As Prof Gómez explains, "most emerging diseases in humans are zoonotic, that is, they are transmitted to humans by animals. To identify animal species that are potential high-risk sources of emerging diseases it's essential we set up mechanisms that control and observe these diseases."
Study of 150 primate species
To conduct their study, the researchers constructed a network in which each node represented one of the approximately 150 non-human primate species about which we have enough data on their parasite fauna. "Each primate species is connected to the other primates as a function of the number of parasites they share. Once the network was constructed, we studied each primate species' position -- whether central or peripheral. A primate's centrality is measured by its connection intensity with many other primates that are, in turn, closely connected," says the University of Granada researcher.

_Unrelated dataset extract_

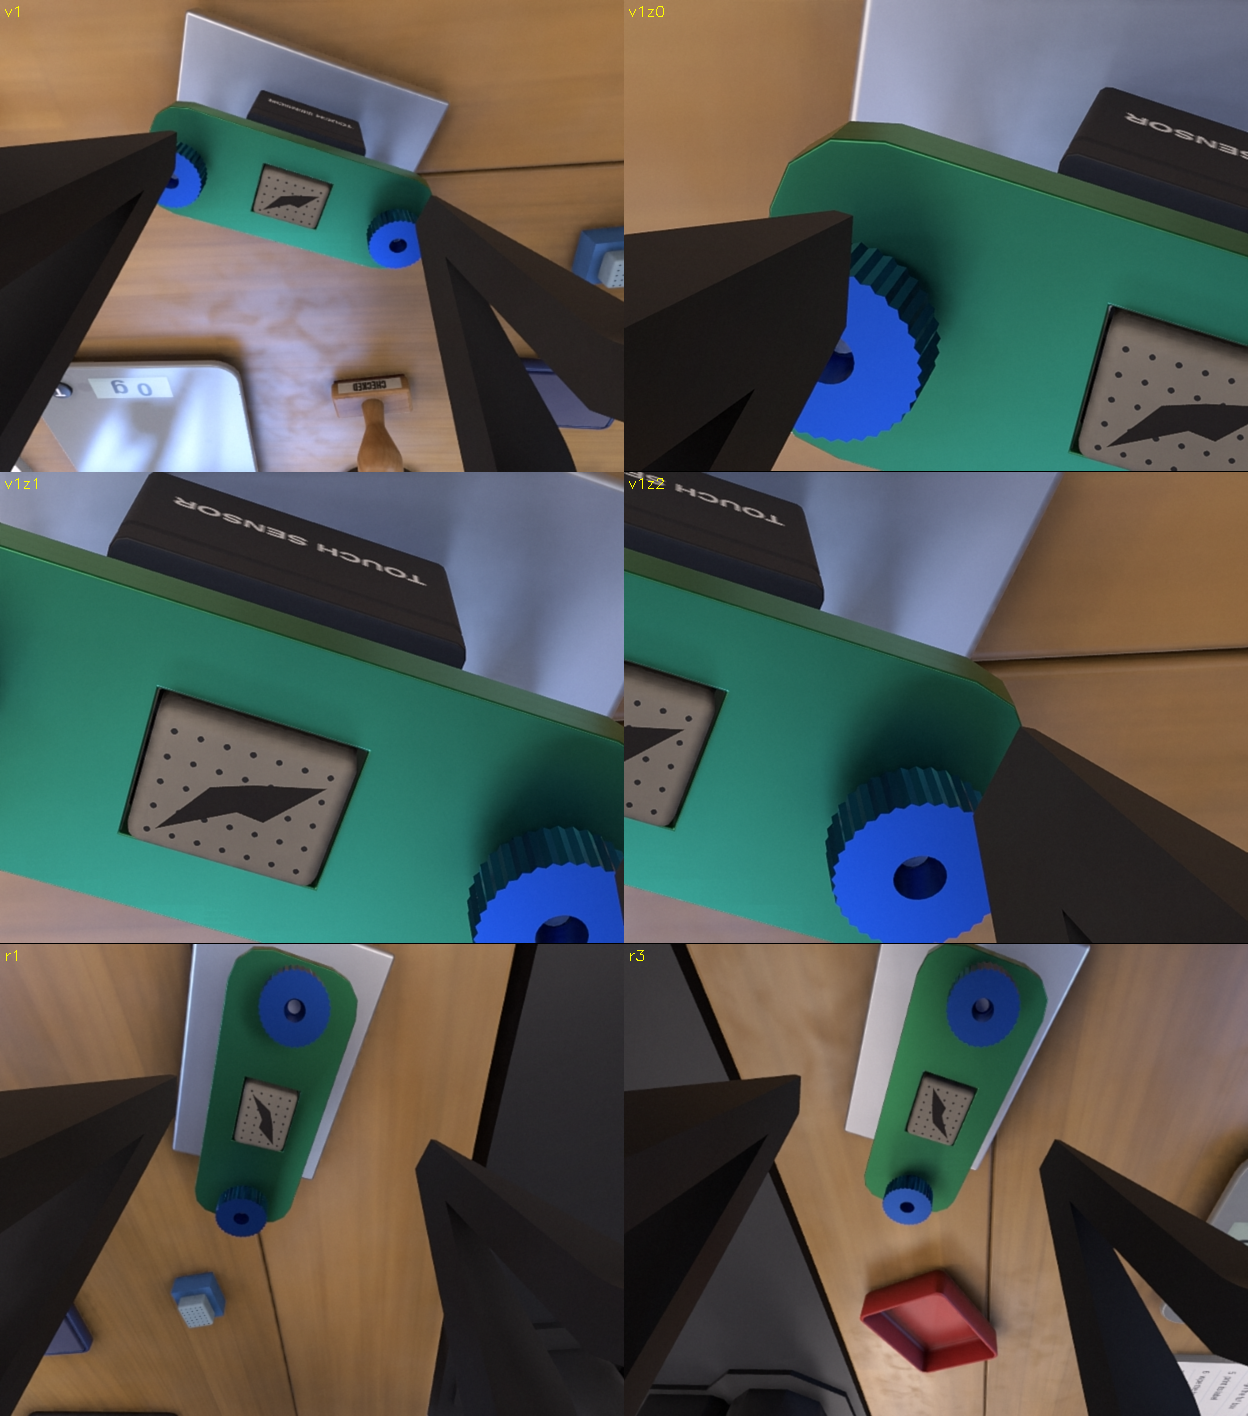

The article published in PNAS reports the researchers' discovery that the most central primates could be more capable of transmitting parasites to other species and, therefore, to humans, than the rest. "This is comparable to the idea that, in social networks, web pages that are central and have links to many other pages, spread their contents all through the Web," José María Gómez affirms.
The researchers have confirmed their hypothesis by relating the centrality value of each primate with the number of emerging pathogens shared with humans. And, in effect, they have found that the most central primates were those that share more emerging pathogens with humans.
In conclusion, the study proposes a simple criterion to detect potential zoonotic agents of emerging disease transmission to humans: the centrality of these agents in their network interaction with their parasites. "The only information needed to construct these networks is the diversity and type of parasite infecting each host -- and we already know about many zoonotic organisms. This is why we think that our approach will be useful in developing early warning plans for emerging disease in humans," Prof Gómez concludes.